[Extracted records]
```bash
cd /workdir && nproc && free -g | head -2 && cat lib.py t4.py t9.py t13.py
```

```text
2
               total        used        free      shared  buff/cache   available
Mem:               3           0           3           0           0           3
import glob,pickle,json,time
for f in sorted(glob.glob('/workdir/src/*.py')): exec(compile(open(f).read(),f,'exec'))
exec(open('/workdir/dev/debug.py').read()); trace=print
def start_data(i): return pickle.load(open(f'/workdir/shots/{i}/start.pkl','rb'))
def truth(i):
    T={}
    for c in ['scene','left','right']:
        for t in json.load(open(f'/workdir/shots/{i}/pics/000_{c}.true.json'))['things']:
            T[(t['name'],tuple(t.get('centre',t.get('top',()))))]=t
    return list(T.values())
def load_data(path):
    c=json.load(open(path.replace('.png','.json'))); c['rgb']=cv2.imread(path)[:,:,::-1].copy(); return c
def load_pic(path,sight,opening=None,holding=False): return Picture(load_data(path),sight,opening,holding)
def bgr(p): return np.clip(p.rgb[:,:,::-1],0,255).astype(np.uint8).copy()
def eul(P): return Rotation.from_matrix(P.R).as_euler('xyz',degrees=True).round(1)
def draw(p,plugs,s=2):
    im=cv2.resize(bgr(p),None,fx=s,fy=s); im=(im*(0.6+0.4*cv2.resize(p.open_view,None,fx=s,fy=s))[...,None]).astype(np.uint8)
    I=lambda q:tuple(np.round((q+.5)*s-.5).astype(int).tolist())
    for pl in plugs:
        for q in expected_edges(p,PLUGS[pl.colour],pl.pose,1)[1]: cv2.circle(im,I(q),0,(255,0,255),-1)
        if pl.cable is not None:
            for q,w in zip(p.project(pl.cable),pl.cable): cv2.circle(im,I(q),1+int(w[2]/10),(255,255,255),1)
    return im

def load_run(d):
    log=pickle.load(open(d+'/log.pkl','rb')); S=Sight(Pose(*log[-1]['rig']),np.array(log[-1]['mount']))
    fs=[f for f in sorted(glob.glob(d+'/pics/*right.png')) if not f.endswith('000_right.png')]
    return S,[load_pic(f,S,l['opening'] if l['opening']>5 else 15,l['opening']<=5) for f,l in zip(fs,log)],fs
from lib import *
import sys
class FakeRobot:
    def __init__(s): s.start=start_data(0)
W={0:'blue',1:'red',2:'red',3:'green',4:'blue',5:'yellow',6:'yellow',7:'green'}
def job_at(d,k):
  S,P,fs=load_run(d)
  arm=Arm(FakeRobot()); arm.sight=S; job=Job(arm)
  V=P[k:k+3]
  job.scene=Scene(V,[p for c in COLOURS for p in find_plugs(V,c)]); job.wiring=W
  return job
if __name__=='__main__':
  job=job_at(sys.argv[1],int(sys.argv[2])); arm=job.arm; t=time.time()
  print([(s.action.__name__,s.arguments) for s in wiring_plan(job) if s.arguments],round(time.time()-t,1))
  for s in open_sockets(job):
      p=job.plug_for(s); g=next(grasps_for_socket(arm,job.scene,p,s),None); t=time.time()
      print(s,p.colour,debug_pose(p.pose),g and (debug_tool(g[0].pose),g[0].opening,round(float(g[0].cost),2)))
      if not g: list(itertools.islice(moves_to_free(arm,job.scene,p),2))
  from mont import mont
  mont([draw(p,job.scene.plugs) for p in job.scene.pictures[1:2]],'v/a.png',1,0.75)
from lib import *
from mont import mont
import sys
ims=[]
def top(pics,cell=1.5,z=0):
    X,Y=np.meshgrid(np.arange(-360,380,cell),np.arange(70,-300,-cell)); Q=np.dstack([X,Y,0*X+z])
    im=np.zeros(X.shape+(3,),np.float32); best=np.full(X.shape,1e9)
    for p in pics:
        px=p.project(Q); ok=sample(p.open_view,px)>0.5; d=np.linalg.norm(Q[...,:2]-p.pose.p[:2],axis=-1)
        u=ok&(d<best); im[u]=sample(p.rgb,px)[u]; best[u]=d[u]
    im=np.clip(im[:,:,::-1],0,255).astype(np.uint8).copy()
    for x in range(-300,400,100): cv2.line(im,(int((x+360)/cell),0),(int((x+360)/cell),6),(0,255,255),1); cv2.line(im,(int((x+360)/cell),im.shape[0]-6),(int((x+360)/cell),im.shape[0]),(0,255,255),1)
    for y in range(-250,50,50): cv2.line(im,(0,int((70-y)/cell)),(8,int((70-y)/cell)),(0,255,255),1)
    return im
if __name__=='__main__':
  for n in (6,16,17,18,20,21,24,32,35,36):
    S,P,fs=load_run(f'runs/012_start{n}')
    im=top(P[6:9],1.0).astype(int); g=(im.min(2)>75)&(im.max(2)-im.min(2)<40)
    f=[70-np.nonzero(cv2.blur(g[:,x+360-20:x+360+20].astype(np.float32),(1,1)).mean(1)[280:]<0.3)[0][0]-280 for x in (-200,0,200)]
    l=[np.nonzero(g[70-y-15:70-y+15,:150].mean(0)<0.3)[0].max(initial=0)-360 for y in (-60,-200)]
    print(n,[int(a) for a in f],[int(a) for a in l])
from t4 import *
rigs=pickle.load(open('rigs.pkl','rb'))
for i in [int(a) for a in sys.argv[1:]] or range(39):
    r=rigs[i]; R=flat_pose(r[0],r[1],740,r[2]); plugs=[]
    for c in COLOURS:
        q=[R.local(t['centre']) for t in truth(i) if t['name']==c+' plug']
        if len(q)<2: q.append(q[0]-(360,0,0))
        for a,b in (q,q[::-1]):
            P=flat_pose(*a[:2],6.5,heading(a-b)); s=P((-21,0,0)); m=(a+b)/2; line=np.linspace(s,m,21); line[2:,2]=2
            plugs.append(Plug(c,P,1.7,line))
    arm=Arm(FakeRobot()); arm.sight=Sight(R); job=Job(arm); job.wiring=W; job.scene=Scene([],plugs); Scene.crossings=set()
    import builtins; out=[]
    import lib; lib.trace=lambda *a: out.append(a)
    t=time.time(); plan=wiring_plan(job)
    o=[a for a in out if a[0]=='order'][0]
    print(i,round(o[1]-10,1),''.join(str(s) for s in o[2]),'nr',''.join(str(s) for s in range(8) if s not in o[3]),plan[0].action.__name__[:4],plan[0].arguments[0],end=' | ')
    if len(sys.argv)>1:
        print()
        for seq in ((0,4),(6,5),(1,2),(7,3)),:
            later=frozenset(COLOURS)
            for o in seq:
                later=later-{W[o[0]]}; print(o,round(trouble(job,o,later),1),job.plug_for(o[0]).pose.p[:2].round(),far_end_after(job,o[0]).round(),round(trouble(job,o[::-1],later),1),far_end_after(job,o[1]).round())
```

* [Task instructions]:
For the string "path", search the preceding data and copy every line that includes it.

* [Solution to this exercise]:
def load_data(path):
    c=json.load(open(path.replace('.png','.json'))); c['rgb']=cv2.imread(path)[:,:,::-1].copy(); return c
def load_pic(path,sight,opening=None,holding=False): return Picture(load_data(path),sight,opening,holding)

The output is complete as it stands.